Сказанное, разумеется, не означает, что XX в. ничего не прибавил к старому осмыслению системы. Но здесь меня интересует история вопроса и сам факт рассмотрения объектов различных наук в системных связях и отношениях. Известно также, что первое исследование Ф. Боппа называлось «О системе спряжения в санскрите»[295]. Один из основоположников сравнительно-исторического метода уже по-своему понимал роль и значение системных отношений в грамматике.

Но и здесь история науки о языке не развивалась на глухой дороге. Открытие исторической точки зрения на общественные явления, в том числе и на язык, в начале прошлого столетия одновременно привело к более глубокому пониманию роли индивидуального «начала» в историческом процессе. Эта последняя концепция с большой страстью развивалась представителями романтического движения и в России, и в западноевропейских странах. Тогда казалось, что система подавляет личность, а системный анализ того или иного объекта (прежде всего в гуманитарных областях знания) – анализ индивидуальный, в особенности таких явлений, которые казались индивидуально неповторимыми.

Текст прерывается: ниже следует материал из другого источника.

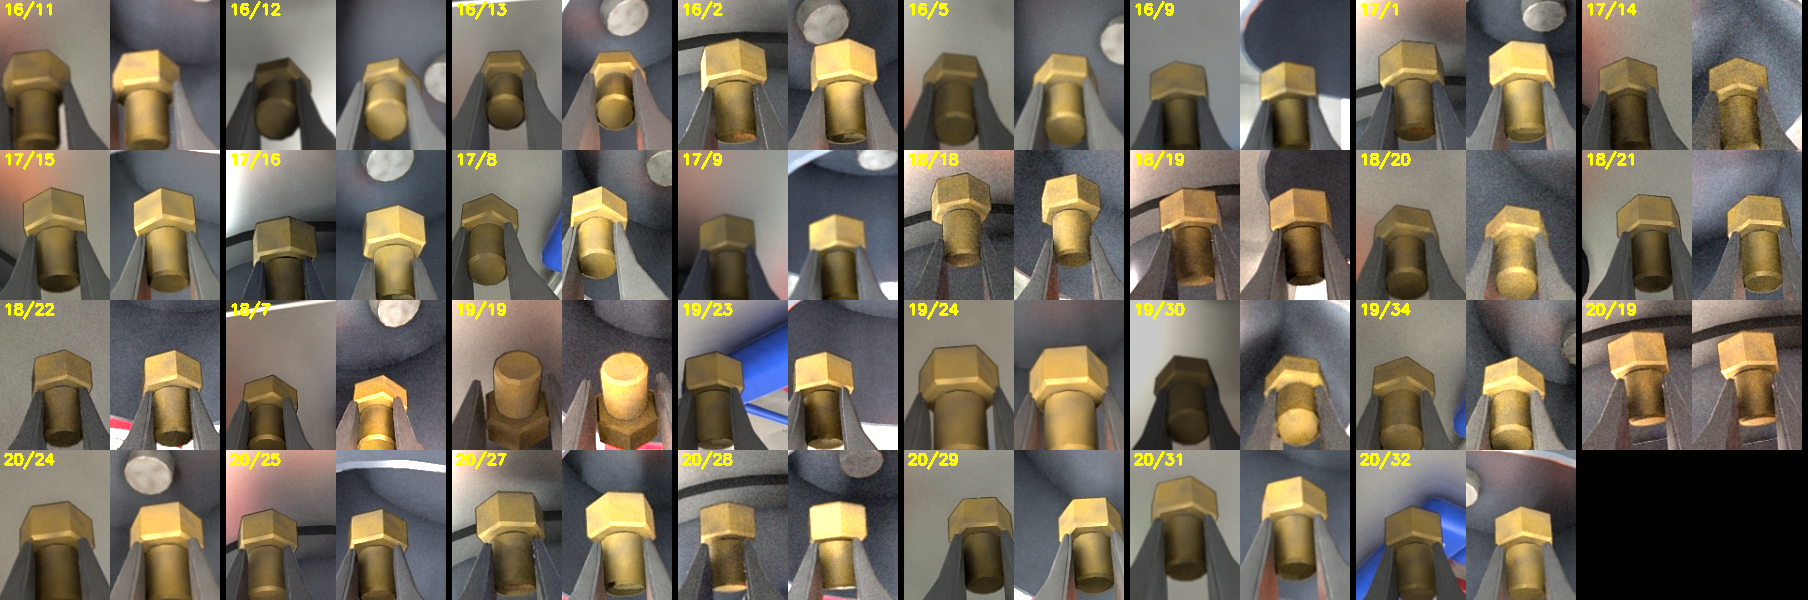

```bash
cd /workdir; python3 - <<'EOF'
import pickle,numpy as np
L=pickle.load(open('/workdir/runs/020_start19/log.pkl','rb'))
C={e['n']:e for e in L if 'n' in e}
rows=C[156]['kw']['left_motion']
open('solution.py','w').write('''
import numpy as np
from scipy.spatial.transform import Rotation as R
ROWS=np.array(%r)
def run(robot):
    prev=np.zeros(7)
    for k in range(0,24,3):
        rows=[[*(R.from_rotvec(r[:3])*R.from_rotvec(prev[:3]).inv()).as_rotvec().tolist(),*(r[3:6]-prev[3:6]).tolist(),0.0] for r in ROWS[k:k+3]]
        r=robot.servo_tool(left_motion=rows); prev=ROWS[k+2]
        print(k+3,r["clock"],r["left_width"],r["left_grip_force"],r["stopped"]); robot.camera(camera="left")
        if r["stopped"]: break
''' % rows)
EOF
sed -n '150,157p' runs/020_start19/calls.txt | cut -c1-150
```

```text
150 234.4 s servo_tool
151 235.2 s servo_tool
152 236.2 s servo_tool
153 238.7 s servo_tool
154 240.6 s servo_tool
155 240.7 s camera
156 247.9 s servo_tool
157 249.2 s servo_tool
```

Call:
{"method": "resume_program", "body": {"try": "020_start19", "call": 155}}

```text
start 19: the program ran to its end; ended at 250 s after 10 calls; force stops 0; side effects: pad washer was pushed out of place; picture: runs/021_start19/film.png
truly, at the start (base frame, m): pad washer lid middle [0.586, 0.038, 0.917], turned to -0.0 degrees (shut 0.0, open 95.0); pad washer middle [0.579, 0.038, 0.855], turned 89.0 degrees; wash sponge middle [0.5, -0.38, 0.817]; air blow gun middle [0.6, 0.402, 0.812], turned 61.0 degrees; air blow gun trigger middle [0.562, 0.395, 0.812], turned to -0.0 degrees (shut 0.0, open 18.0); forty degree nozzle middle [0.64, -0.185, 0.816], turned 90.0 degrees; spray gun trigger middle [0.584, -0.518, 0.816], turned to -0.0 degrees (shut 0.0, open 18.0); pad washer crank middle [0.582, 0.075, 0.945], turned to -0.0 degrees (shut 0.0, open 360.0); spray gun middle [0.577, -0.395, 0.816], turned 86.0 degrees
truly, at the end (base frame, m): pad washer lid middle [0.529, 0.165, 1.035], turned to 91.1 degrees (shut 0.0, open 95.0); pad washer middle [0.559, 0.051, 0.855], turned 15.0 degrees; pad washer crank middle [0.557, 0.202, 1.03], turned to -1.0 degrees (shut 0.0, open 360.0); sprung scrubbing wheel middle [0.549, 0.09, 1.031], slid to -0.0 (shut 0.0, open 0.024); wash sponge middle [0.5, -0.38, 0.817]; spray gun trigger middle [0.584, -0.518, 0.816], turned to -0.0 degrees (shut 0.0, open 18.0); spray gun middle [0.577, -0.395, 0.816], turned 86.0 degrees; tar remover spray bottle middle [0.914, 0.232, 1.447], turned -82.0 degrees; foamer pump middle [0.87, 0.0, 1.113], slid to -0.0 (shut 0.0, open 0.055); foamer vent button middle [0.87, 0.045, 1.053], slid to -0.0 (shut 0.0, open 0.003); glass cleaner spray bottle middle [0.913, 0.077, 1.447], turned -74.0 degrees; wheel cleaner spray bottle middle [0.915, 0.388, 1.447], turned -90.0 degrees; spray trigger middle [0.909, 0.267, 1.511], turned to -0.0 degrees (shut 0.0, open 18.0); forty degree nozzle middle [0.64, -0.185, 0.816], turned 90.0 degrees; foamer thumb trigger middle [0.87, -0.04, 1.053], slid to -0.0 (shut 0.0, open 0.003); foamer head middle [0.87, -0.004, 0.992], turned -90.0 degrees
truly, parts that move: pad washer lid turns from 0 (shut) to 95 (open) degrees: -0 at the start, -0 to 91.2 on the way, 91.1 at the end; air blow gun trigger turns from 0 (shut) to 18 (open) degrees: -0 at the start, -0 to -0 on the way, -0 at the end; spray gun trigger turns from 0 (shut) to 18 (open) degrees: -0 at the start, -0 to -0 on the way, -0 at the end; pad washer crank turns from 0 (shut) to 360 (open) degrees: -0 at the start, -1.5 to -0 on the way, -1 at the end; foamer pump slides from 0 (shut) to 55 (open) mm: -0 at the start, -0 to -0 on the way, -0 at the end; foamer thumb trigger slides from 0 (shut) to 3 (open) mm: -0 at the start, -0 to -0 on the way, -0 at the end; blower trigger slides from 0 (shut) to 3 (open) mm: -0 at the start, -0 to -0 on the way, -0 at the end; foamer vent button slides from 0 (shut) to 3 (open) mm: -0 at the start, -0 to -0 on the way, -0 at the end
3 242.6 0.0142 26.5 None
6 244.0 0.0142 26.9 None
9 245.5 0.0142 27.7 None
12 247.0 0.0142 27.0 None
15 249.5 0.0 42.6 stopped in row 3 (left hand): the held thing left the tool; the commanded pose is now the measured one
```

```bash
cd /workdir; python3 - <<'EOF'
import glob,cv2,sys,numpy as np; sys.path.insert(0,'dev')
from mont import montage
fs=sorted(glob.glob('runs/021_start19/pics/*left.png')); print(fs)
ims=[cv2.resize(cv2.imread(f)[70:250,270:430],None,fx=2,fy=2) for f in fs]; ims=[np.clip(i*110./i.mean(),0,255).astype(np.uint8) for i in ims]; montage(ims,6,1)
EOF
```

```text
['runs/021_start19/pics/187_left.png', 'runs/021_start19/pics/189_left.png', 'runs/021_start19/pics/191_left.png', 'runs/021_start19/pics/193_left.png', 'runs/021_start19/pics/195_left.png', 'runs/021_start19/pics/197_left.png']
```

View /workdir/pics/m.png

Любопытно, что в одном из русских журналов начала прошлого столетия в некрологе немецкого мыслителя Гердера отмечалось, что достоинство его философии обнаруживается прежде всего «в отсутствии духа системы»[296]. В этом случае система истолковывалась как нечто предвзятое, искусственное, нежелательное. И хотя подобное осмысление системы с современных материалистических позиций представляется неправомерным, приведенное свидетельство, однако, интересно как показатель борьбы вокруг понятия системы в разные исторические эпохи. Не успело слово зародиться в европейских языках во второй половине XVIII столетия, как уже в начале следующего столетия в романтической концепции культуры и языка оно стало выступать в уничижительном осмыслении.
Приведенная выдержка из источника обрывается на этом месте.